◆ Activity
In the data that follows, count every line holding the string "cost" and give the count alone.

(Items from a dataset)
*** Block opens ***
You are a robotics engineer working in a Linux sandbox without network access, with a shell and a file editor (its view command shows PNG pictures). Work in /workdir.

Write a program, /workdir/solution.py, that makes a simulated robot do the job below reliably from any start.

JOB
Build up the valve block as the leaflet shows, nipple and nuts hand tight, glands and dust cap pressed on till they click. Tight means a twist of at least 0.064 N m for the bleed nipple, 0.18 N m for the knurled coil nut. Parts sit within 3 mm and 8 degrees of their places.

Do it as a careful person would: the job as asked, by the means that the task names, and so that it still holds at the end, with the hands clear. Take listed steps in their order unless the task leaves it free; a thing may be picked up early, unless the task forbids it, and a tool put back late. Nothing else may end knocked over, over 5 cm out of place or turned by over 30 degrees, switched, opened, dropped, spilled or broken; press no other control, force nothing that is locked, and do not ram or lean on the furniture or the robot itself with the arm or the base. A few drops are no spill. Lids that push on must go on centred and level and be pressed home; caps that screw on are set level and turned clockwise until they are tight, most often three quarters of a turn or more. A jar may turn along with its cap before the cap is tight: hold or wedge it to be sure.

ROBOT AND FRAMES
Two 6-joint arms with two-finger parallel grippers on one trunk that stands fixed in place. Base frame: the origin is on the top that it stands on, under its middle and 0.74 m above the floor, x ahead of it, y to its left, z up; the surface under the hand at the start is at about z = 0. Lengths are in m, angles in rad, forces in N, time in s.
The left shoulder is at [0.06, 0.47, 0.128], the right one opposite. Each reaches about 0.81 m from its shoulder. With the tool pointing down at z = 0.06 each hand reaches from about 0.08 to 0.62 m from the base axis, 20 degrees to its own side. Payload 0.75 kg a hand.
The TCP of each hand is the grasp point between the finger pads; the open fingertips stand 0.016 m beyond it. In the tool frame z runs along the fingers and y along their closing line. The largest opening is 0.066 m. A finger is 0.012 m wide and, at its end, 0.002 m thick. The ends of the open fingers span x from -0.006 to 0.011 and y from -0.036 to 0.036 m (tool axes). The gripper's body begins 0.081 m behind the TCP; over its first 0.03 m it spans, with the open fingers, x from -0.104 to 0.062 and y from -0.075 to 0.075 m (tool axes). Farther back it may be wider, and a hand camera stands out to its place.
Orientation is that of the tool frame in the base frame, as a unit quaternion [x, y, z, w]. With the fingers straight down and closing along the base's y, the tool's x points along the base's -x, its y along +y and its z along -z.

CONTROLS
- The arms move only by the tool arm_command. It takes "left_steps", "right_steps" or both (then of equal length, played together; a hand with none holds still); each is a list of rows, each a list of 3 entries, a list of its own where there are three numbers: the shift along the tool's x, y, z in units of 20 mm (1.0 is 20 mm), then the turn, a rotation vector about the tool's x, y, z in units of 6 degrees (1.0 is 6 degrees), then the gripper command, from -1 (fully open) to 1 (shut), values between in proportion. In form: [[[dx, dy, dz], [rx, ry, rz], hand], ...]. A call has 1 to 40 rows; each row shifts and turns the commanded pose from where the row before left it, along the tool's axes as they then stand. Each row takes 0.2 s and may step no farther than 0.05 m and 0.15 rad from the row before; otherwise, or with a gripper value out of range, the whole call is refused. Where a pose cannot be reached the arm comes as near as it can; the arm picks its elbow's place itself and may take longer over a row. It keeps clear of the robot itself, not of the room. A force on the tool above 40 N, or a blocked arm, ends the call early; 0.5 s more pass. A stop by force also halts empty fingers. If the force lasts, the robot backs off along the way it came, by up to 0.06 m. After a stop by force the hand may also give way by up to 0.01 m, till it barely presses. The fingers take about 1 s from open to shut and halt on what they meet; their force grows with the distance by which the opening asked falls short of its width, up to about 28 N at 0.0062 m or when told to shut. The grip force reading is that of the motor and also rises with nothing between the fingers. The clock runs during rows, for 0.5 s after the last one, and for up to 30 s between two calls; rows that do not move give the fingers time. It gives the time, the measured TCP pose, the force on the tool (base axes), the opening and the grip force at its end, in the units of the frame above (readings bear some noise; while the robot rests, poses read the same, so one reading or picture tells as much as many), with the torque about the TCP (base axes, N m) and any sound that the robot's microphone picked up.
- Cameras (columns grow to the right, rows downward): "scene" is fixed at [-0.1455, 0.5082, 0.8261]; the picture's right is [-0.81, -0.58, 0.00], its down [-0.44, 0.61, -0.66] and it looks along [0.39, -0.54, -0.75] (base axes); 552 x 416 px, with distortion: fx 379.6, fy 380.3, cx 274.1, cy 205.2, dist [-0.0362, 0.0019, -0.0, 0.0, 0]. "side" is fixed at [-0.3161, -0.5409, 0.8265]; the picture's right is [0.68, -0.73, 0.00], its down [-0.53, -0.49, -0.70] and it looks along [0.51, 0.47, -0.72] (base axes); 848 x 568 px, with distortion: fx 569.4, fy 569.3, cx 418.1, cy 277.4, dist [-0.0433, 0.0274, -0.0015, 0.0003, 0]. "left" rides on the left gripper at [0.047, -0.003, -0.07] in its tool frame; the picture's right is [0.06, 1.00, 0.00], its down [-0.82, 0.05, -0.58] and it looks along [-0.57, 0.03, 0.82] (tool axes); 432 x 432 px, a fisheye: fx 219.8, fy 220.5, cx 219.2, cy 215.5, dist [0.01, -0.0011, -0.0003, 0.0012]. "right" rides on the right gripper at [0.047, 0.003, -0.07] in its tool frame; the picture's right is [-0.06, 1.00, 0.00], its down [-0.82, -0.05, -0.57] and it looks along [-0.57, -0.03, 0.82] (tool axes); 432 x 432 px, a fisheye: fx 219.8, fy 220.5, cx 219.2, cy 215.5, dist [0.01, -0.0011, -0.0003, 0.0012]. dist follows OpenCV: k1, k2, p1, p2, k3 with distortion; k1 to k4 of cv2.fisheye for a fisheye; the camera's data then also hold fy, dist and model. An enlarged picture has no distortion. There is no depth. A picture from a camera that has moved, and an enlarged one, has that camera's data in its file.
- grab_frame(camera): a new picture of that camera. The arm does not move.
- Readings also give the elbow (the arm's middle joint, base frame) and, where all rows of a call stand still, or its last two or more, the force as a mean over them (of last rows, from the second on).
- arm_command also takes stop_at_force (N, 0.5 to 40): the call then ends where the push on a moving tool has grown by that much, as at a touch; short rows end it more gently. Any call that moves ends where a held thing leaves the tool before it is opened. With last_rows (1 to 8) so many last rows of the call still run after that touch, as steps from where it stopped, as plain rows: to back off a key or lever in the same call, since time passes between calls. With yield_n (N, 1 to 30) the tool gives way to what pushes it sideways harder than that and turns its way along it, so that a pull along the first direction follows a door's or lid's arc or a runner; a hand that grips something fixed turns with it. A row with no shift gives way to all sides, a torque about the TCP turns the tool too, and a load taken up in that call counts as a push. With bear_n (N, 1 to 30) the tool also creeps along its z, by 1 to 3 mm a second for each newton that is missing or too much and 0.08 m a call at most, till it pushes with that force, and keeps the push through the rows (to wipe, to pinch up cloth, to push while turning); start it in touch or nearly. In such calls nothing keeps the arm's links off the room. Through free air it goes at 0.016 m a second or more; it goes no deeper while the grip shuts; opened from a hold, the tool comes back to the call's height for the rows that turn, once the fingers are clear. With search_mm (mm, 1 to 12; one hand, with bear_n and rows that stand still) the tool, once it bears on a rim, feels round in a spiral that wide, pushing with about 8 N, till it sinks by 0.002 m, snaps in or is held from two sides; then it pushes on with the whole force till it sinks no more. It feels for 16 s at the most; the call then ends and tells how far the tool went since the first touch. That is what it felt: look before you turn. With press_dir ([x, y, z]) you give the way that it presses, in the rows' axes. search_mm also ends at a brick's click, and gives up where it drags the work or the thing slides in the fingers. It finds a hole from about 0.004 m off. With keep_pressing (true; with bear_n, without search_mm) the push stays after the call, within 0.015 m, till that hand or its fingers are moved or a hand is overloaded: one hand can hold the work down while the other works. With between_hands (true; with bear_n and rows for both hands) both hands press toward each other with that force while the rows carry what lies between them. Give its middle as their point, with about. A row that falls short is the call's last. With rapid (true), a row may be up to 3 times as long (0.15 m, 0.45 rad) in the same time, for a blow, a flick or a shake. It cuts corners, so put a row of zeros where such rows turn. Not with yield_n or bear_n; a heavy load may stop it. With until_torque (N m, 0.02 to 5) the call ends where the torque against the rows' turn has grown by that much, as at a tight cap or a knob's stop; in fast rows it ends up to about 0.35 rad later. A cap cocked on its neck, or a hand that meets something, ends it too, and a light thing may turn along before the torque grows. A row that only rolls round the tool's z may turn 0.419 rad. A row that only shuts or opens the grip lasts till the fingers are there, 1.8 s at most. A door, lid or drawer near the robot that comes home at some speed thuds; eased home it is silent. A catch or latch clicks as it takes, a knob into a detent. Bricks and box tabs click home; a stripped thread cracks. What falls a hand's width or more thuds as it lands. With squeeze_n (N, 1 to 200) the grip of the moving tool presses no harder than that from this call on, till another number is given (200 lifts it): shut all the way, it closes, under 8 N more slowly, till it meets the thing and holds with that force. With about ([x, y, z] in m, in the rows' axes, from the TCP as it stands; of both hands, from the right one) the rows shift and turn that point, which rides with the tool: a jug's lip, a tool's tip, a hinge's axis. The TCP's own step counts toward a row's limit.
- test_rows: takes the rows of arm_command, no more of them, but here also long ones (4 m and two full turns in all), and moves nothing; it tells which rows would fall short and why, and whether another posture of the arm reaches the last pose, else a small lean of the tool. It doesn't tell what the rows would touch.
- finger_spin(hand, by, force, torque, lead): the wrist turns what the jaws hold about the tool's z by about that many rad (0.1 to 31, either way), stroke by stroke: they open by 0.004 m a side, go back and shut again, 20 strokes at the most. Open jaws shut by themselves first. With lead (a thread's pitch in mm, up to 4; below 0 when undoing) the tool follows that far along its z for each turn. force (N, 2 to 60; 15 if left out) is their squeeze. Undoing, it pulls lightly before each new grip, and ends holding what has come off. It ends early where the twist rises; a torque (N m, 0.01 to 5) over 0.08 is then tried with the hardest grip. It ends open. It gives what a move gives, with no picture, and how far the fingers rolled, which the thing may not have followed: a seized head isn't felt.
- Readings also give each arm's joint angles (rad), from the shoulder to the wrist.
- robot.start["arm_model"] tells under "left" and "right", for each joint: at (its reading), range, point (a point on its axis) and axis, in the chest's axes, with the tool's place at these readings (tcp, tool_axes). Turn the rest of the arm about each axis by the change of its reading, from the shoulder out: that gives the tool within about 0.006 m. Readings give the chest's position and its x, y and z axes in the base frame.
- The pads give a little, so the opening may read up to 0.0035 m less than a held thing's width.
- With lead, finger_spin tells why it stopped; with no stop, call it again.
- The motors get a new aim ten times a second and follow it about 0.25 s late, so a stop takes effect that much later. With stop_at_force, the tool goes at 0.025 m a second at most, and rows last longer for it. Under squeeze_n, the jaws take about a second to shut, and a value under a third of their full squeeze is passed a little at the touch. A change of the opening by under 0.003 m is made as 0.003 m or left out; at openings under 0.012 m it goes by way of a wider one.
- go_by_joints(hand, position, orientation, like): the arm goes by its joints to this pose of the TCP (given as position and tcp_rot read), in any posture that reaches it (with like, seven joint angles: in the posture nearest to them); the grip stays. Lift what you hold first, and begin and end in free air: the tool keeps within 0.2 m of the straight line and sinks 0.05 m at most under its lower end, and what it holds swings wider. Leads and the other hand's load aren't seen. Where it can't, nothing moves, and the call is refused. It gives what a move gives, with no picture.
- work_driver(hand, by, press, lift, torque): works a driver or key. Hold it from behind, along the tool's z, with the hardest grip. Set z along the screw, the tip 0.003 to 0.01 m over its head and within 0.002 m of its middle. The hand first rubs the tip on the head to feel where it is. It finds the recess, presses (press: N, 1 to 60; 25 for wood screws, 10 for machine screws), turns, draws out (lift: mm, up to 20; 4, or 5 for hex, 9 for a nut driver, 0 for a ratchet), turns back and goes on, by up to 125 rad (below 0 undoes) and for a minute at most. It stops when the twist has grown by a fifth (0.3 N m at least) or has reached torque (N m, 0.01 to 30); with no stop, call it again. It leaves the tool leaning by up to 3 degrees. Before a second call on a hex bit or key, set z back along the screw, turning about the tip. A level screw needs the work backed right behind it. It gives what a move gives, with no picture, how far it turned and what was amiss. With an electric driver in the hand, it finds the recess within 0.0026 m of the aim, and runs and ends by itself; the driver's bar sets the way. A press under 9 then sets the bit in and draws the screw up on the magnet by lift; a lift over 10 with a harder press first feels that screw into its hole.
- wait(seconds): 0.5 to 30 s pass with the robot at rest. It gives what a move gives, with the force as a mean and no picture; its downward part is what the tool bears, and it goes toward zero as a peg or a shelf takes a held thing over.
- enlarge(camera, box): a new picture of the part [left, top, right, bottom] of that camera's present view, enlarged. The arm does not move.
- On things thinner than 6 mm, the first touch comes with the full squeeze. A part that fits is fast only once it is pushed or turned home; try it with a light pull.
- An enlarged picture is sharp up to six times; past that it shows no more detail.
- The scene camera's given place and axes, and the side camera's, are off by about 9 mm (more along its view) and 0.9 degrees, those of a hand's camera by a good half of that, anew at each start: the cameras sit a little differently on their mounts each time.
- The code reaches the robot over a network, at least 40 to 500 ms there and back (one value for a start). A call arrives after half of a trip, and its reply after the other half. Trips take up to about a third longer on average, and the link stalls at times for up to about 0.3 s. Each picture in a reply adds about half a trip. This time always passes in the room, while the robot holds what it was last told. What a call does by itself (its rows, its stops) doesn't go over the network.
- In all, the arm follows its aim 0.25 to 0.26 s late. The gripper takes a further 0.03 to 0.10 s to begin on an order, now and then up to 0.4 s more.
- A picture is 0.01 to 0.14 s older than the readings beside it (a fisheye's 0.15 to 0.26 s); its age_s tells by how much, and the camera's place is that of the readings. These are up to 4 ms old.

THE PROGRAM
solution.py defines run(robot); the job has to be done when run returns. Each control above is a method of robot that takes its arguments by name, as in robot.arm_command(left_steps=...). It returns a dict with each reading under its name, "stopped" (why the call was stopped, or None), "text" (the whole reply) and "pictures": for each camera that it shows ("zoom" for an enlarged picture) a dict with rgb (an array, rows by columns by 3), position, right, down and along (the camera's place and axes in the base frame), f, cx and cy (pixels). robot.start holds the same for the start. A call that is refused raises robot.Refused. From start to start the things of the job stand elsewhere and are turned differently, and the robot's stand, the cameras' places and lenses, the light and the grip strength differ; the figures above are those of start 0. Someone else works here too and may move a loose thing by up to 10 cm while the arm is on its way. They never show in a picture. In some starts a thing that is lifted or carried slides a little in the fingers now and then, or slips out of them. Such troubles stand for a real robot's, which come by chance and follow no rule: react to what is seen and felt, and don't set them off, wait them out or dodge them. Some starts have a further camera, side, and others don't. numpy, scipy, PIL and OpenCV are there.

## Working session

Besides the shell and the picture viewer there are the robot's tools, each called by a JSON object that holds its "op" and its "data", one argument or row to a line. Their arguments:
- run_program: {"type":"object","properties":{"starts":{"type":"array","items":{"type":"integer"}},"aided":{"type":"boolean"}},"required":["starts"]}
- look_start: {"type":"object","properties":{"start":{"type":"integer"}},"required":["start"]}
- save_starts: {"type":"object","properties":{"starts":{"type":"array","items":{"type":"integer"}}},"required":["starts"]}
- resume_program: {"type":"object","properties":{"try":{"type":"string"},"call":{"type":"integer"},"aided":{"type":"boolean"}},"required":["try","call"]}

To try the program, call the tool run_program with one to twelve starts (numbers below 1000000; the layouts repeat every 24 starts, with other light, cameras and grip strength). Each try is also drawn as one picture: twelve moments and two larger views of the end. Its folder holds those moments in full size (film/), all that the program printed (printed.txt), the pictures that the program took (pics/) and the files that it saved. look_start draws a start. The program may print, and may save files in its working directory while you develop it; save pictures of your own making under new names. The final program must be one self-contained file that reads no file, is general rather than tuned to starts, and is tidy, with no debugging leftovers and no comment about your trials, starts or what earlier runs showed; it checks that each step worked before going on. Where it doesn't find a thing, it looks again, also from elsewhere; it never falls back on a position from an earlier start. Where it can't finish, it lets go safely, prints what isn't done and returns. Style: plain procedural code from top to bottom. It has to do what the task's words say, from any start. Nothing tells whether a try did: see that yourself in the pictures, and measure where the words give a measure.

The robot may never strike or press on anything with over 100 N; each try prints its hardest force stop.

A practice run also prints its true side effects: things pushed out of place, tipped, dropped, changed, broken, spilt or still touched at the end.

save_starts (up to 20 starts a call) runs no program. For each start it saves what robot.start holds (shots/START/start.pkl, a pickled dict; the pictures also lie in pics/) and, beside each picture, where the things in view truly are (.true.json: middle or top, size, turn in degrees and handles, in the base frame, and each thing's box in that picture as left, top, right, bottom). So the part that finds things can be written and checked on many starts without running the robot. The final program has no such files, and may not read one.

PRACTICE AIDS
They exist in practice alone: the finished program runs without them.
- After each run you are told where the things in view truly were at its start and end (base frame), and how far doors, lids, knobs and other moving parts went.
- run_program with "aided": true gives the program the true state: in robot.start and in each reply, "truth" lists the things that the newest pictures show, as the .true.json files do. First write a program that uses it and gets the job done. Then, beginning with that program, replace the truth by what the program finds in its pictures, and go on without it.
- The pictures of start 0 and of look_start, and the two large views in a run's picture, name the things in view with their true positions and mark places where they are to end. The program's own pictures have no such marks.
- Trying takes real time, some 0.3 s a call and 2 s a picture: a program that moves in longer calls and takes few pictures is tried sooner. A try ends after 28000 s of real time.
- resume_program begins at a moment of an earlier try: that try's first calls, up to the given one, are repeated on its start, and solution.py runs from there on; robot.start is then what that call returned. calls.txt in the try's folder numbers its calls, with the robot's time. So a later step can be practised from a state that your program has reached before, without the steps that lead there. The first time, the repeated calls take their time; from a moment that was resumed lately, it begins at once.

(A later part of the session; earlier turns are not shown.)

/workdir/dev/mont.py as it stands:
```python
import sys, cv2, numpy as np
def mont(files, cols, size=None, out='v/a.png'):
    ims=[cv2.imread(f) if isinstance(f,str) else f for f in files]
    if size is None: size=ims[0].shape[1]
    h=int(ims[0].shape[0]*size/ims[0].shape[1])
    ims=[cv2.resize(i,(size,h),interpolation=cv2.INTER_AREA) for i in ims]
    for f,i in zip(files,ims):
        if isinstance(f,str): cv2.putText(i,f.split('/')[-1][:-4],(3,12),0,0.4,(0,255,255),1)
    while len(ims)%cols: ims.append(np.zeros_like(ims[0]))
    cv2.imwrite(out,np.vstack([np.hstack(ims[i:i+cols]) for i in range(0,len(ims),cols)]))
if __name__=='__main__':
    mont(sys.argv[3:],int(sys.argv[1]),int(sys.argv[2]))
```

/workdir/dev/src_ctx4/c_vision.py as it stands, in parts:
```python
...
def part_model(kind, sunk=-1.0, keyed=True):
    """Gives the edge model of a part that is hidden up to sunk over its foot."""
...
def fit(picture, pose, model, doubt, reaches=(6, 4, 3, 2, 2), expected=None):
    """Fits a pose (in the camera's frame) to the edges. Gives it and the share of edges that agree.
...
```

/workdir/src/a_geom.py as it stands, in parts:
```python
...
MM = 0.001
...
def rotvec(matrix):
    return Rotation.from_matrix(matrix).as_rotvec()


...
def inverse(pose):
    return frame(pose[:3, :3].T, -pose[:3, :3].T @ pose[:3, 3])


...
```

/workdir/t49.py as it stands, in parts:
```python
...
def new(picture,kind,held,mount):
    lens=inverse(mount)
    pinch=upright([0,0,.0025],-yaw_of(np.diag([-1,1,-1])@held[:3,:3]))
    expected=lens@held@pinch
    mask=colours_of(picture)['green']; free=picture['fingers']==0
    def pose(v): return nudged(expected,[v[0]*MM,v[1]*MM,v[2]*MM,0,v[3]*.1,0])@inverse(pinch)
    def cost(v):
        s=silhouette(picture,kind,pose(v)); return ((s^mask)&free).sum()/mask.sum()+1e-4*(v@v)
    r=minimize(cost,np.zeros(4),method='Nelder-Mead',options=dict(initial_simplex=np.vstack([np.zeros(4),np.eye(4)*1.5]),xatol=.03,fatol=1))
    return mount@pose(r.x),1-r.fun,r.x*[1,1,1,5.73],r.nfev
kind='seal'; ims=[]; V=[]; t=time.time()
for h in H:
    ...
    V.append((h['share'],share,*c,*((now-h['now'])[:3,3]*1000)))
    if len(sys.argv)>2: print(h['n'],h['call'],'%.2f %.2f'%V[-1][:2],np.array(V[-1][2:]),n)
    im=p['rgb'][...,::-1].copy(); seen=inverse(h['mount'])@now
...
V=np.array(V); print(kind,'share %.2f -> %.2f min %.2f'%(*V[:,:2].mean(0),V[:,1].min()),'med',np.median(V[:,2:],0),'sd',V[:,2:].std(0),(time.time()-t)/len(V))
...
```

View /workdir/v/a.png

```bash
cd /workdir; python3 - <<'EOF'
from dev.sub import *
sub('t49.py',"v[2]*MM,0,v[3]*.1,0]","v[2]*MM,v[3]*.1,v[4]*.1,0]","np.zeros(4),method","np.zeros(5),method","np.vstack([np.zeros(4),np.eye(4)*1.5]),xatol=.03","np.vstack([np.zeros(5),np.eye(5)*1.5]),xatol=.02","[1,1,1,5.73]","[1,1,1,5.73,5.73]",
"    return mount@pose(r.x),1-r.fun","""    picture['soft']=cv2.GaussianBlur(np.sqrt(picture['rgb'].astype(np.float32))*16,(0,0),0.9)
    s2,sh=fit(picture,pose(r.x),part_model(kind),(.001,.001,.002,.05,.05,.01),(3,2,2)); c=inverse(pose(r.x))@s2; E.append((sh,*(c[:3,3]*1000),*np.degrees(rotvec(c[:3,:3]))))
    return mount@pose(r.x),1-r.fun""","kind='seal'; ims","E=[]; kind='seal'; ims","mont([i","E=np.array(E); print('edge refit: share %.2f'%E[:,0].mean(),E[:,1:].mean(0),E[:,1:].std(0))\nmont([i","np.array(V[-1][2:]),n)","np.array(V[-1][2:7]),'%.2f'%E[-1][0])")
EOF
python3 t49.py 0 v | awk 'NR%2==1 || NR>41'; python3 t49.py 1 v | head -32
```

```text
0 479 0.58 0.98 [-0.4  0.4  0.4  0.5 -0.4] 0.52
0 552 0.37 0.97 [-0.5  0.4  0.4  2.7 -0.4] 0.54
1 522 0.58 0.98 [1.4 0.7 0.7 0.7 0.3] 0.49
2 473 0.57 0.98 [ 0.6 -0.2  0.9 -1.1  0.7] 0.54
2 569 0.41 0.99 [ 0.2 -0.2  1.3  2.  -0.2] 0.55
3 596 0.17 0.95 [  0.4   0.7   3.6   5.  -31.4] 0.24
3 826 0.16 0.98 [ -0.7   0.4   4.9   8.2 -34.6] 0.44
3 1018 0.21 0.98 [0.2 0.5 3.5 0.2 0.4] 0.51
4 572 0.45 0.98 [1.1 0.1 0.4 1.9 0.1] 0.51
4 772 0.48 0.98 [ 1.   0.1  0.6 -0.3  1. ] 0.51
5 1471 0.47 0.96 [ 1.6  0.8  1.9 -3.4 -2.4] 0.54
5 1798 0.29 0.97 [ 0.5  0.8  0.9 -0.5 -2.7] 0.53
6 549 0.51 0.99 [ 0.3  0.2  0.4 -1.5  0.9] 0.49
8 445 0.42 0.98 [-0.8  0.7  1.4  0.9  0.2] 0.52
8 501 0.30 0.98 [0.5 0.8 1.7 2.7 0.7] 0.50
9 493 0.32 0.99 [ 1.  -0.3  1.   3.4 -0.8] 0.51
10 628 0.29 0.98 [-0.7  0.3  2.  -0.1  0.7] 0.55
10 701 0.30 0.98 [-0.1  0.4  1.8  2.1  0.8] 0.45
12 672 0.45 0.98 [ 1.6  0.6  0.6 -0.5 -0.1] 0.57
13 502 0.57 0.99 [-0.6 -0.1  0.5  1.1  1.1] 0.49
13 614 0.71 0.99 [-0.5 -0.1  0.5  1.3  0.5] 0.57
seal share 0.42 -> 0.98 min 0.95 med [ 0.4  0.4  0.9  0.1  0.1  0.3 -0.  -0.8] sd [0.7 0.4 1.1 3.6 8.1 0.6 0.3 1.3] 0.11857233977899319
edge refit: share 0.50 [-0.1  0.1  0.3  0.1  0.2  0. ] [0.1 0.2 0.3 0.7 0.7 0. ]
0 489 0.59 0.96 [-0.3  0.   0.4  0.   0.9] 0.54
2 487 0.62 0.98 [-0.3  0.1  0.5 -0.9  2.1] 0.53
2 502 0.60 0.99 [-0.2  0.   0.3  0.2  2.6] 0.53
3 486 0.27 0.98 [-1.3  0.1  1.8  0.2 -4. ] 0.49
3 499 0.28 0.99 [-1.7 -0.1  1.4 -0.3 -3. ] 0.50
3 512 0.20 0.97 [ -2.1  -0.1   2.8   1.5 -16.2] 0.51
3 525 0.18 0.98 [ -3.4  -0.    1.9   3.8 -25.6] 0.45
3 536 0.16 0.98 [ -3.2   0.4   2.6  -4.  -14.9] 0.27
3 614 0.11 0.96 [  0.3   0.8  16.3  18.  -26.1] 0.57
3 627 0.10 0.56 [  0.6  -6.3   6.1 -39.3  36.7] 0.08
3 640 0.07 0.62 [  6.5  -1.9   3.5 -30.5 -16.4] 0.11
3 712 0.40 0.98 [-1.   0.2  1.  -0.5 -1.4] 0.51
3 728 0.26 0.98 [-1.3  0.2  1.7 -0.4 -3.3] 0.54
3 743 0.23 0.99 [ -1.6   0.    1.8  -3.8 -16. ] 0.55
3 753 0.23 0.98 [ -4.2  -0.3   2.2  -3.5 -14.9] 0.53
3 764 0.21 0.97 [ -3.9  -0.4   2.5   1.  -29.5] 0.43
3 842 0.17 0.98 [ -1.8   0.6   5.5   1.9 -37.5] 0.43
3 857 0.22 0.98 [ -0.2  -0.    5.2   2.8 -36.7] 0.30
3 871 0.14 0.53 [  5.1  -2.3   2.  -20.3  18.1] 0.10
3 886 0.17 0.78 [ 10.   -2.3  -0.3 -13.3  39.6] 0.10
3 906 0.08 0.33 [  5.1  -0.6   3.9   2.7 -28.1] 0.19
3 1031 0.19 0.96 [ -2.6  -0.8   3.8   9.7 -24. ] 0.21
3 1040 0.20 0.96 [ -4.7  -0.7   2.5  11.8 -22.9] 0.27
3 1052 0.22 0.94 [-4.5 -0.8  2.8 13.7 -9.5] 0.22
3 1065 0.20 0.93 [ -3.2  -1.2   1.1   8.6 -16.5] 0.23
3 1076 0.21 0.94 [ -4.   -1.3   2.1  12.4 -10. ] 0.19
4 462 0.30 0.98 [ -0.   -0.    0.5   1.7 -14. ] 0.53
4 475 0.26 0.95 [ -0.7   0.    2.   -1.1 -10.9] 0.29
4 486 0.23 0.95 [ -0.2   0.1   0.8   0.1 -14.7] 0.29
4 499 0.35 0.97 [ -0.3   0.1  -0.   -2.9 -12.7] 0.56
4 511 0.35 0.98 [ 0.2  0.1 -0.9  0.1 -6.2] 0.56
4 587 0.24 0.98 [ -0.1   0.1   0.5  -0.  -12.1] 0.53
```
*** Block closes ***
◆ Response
2